It is recommended that participants join at least 10 minutes prior
to the event start.
The replay will be available in the Investors section of the
Company’s website shortly after the conclusion of the call and will
remain available for approximately seven days.
About NCS Multistage Holdings, Inc.
NCS Multistage Holdings, Inc. is a leading provider of highly
engineered products and support services that facilitate the
optimization of oil and natural gas well construction, well
completions and field development strategies. NCS provides products
and services primarily to exploration and production companies for
use in onshore and offshore wells, predominantly wells that have
been drilled with horizontal laterals in both unconventional and
conventional oil and natural gas formations. NCS’s products and
services are utilized in oil and natural gas basins throughout
North America and in selected international markets, including the
North Sea, the Middle East, Argentina and China. NCS’s common stock
is traded on the Nasdaq Capital Market under the symbol “NCSM.”

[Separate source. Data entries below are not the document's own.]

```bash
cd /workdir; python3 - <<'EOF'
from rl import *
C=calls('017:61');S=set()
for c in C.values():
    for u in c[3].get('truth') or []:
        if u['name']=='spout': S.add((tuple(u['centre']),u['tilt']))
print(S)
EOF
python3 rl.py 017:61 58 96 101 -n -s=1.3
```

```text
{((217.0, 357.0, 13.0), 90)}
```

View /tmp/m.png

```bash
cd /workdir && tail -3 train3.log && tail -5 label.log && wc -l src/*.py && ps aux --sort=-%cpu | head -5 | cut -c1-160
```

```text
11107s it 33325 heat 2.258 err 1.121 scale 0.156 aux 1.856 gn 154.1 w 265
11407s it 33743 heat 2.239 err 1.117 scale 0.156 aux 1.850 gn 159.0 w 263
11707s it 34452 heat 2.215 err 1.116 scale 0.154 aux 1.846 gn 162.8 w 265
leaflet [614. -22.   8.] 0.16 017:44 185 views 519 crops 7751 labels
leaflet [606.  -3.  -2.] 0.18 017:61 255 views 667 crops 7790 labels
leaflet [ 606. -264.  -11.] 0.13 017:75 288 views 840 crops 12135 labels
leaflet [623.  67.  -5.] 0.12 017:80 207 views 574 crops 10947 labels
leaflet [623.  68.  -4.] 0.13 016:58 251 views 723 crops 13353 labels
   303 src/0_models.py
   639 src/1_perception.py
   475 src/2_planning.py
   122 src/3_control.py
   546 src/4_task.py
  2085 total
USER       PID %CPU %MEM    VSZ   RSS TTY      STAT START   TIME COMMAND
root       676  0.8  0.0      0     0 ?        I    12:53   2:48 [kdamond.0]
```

Additional information is available on the website,
www.ncsmultistage.com.
Forward Looking Statements
This press release contains forward-looking statements within
the meaning of the “safe harbor” provisions of the Private
Securities Litigation Reform Act of 1995. Forward-looking
statements can be identified by words such as “anticipates,”
“intends,” “plans,” “seeks,” “believes,” “estimates,” “expects” and
similar references to future periods, or by the inclusion of
forecasts or projections. Examples of forward-looking statements
include, but are not limited to, statements we make regarding the
outlook for our future business and financial performance.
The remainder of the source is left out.